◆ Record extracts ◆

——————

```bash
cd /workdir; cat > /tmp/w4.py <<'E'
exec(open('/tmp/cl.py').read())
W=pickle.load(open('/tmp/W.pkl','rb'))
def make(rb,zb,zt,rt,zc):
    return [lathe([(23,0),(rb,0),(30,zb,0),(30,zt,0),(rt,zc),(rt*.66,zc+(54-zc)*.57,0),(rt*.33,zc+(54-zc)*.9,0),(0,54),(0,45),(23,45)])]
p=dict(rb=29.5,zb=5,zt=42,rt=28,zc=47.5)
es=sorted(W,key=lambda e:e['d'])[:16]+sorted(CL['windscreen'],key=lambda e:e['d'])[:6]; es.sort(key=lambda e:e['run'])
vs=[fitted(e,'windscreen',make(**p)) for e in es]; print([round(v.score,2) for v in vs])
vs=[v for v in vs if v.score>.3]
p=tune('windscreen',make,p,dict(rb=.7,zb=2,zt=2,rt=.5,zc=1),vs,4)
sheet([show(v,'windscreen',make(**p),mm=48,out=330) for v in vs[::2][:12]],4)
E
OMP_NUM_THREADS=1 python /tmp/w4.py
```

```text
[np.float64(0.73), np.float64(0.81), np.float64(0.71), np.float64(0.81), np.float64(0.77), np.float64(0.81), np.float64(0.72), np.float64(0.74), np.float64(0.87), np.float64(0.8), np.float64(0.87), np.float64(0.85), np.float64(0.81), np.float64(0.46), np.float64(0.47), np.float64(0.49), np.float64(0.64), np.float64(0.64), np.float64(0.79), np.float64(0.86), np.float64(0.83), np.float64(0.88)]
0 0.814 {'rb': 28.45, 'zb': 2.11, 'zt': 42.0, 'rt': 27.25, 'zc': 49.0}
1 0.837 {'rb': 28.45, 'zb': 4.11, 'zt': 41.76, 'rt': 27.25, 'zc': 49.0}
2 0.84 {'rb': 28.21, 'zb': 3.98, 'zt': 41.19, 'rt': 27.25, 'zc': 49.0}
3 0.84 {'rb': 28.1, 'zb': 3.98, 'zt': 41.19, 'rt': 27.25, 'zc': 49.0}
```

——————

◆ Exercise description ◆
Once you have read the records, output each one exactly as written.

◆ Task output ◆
```bash
cd /workdir; cat > /tmp/w4.py <<'E'
exec(open('/tmp/cl.py').read())
W=pickle.load(open('/tmp/W.pkl','rb'))
def make(rb,zb,zt,rt,zc):
    return [lathe([(23,0),(rb,0),(30,zb,0),(30,zt,0),(rt,zc),(rt*.66,zc+(54-zc)*.57,0),(rt*.33,zc+(54-zc)*.9,0),(0,54),(0,45),(23,45)])]
p=dict(rb=29.5,zb=5,zt=42,rt=28,zc=47.5)
es=sorted(W,key=lambda e:e['d'])[:16]+sorted(CL['windscreen'],key=lambda e:e['d'])[:6]; es.sort(key=lambda e:e['run'])
vs=[fitted(e,'windscreen',make(**p)) for e in es]; print([round(v.score,2) for v in vs])
vs=[v for v in vs if v.score>.3]
p=tune('windscreen',make,p,dict(rb=.7,zb=2,zt=2,rt=.5,zc=1),vs,4)
sheet([show(v,'windscreen',make(**p),mm=48,out=330) for v in vs[::2][:12]],4)
E
OMP_NUM_THREADS=1 python /tmp/w4.py
```

```text
[np.float64(0.73), np.float64(0.81), np.float64(0.71), np.float64(0.81), np.float64(0.77), np.float64(0.81), np.float64(0.72), np.float64(0.74), np.float64(0.87), np.float64(0.8), np.float64(0.87), np.float64(0.85), np.float64(0.81), np.float64(0.46), np.float64(0.47), np.float64(0.49), np.float64(0.64), np.float64(0.64), np.float64(0.79), np.float64(0.86), np.float64(0.83), np.float64(0.88)]
0 0.814 {'rb': 28.45, 'zb': 2.11, 'zt': 42.0, 'rt': 27.25, 'zc': 49.0}
1 0.837 {'rb': 28.45, 'zb': 4.11, 'zt': 41.76, 'rt': 27.25, 'zc': 49.0}
2 0.84 {'rb': 28.21, 'zb': 3.98, 'zt': 41.19, 'rt': 27.25, 'zc': 49.0}
3 0.84 {'rb': 28.1, 'zb': 3.98, 'zt': 41.19, 'rt': 27.25, 'zc': 49.0}
```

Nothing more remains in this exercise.